This was easier said than done. I got through the two-man guard outside the door, all right, but getting the alarms turned off so that I could have the pictures taken down required the written approval of a grumpy, sleepy Harry, and the detailing of two more guards to help with the tricky attachment system. Still, by ten o'clock the paintings were off the walls, and a long ten hours later I had completed the first phase of the investigation: I had satisfied myself that each picture matched the description and photograph on its certificate in every particular.
If any of them hadn't, that would have been it right there, but the lack of variance didn't prove a thing. I already knew, after all, that Bolzano had scores of exact copies that would also match the "certificates of guarantee" of the originals—except for two differences: the provenances on their backs and the micropatterns on their fronts. By now I knew that none of the backs proclaimed themselves as fakes, but that was hardly a surprise; altering the backs would be no problem for a competent forger or, for that matter, a competent restorer or conservator.
Such as Flittner, for example. But that was getting off the track. My concern was what. Who and why were Harry's affair.
After a late dinner I got on to the next step—an examination of each painting with the ten-power lens and a pen-light, to see if I could find a tiny, shield-shaped design in the upper left corner of the canvas, eighty-two millimeters from the top and sixty-six millimeters from the left edge, the entire design tilted clockwise one millimeter from the vertical: Bolzano's delicate micropattem of fifty-one tiny holes, which no one else connected with the show was even aware of. Find it and I would find a masterpiece of a reproduction masquerading as a masterpiece of an Old Master.
I began with the Vermeer, which was an act of bravery. Not long before, right there in Berlin, neutron photography had proved that The Man With the Golden Helmet, among the most beloved of Rembrandt's paintings, wasn't a Rembrandt at all. When asked to comment at the time, my statement to the San Francisco Examiner had been to the effect that it was no less a masterpiece than ever, and who had or hadn't painted it didn't affect its power or its intrinsic worth.

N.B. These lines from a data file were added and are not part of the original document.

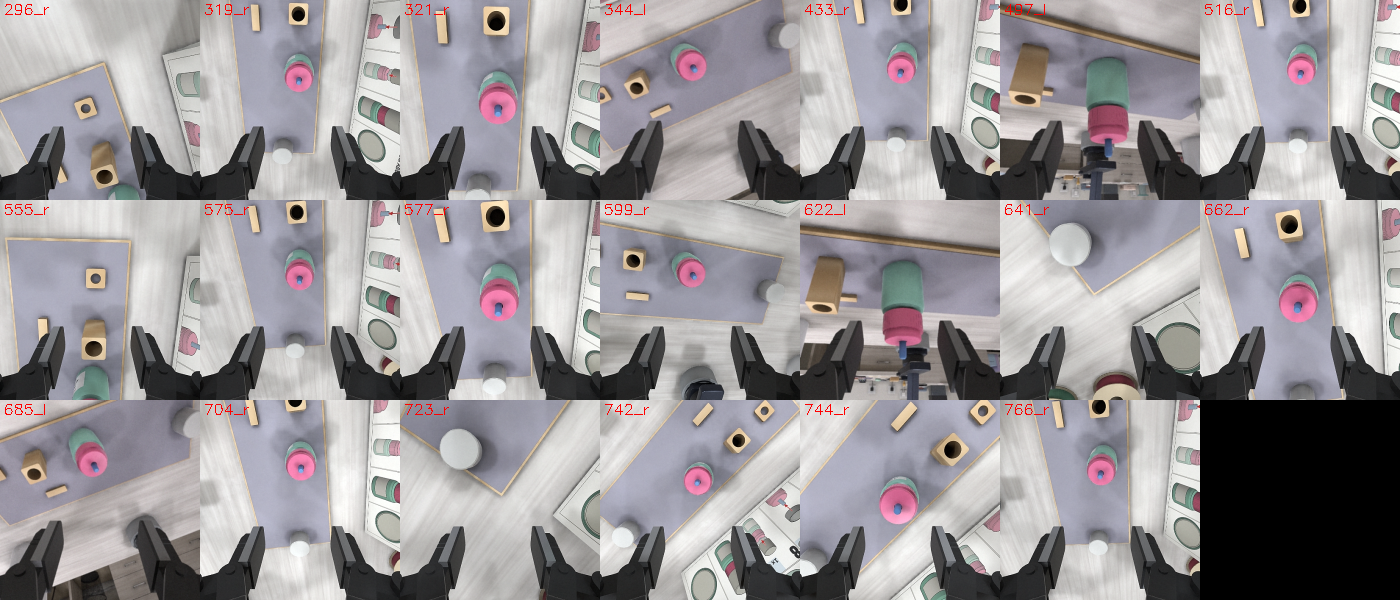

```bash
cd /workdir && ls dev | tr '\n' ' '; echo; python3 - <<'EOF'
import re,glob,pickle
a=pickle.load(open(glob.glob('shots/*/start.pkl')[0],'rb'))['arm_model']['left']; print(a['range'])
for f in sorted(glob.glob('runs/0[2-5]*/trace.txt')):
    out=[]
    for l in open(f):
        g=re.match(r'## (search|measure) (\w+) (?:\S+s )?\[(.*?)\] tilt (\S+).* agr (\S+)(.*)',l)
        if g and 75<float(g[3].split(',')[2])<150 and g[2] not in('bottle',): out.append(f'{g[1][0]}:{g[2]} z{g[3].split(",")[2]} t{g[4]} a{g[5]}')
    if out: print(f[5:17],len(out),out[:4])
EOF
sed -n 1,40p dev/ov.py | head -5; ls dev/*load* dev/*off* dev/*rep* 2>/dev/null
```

I had lied. It mattered a lot to me that Rembrandt had never stood before that lovely portrait, considering, adding a touch of red ocher to deepen the shadows of the sad face, a tiny blob of stiff impasto to highlight the glowing helmet. A lot of the magic was gone, and even some of its power and intrinsic worth, whatever I had meant by that.
And now, as anxious as I was to find the forgery, I didn't want to lose this "new" Vermeer too; I wanted the beautiful young woman standing at her clavichord to be genuine, and I believed she was—and yet Peter's "Right down your alley" kept bringing me back to her. I leaned over the canvas almost holding my breath, the lens close to the surface, and the penlight a few inches off to the side, to highlight the texture. Ten careful minutes later I straightened up with a creak.
No pattern, thank God. And none on the Rubens or the Titian. Or the Piero or the Dürer or the Hals. There wasn't any on the Giordano either, and at that point it occurred to me that I might not be recognizing the micropattern when I saw it, since I'd never seen it on an actual painting. I went to the alcove where the reproductions hung and, without taking it down, had a close look at the "Cranach" (not one of those flirty little Venuses but one of his ugly, bloat-bellied Eves, painted to please his friend Martin Luther).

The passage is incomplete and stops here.